C’est à quoi j’ai pensé en lisant un fait divers paru sur la Toile, « La cambrioleuse la plus sexy du monde » (6Medias, 22/09/2014)

 

Il s’agit d’une canadienne de 21 ans, qui s’adonne au cambriolage de maisons inoccupées. Interpellée en août, elle est suspectée de plus de 40 vols par effraction et de possession d’armes à feu, 108 chefs d’accusation en tout. Elle comparaîtra le 17 novembre face à la justice.

 

L’important dans cette histoire est qu’elle est jeune et jolie, et a publié sur Facebook des photos attestant de sa plastique avantageuse, ce qui a semé des émois sans nombre parmi les internau­tes masculins. À certains, elle a même donné envie qu’elle vienne cambrioler leur domicile : ils lui ont donné leur adresse pour cela. Un familier de Twitter a aussi succombé à ses charmes : « Elle peut voler mon cœur n’importe quand. » Et le tabloïd britannique Mirror a écrit qu’elle était « aussi chaude que les marchandises qu’elle est accusée d’avoir volées. »

 

Je ne sais si les juges vont être sensibles dans leur décision au physique de la délinquante.
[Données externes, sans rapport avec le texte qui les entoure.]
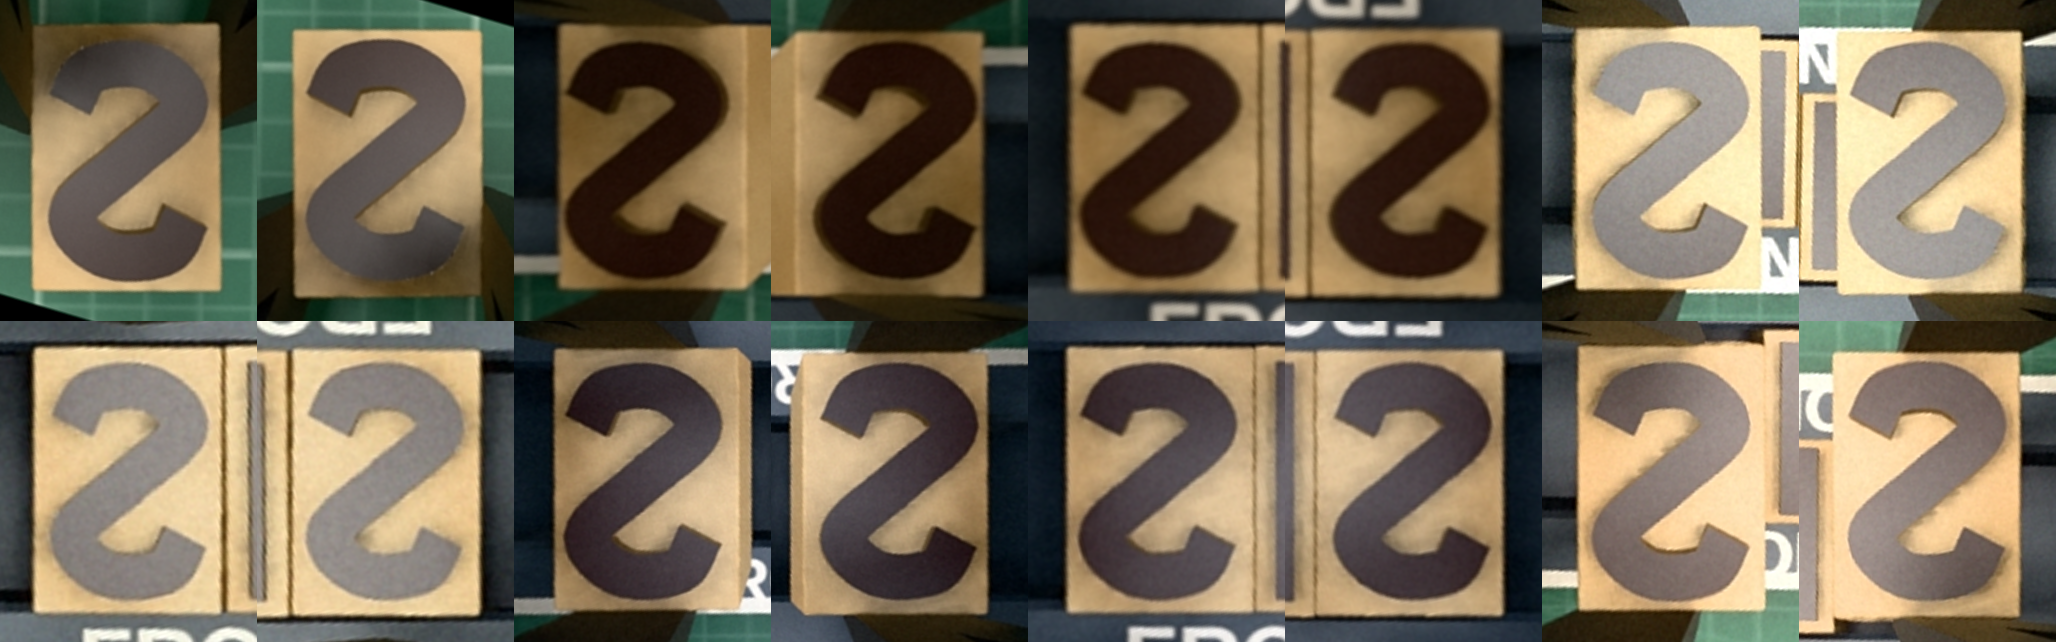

Mais cela m’a fait penser aussi à l’histoire de Phryné, hétaïre (courtisane) très belle, qui dans la Grèce antique fut accusée d’impiété. Elle fut défendue par l’orateur Hypéride, l’un de ses amants. Selon Athénée, celui-ci, sentant la cause perdue, aurait déchiré la tunique de Phryné, dévoilant aux Héliastes (les Juges) sa poitrine et emportant ainsi la faveur du jury : Phryné fut acquittée et portée en triomphe au temple d’Aphrodite tandis que le rhéteur adverse fut chassé de l’Aréopage.

 

Cette Phryné a notamment inspiré une toile à Jean-Léon Gérôme (Phryné devant l’Aréo­pa­ge, 1861), et là c’est la nudité entière de Phryné qui émoustille les juges et renverse leur décision. Vous pouvez voir sur Internet la reproduction de ce tableau, mais le plus connu des réseaux sociaux risque de le censurer...

 

... Je ne tire de ces faits aucun jugement moralisateur. Je me contente de constater que rien n’est nouveau sous le soleil, comme le dit l’Ecclésiaste, ou bien que toutes choses sont toujours les mêmes, comme dit Lucrèce (eadem omnia semper). Ainsi vont les hommes, et au désir de justice s’opposera toujours la fascination pour la beauté !

 

Article paru dans Golias Hebdo, 9 octobre 2014

 

Jean-Léon Gérôme, Phryné devant l’Aréo­pa­ge, 1861 (D.R.)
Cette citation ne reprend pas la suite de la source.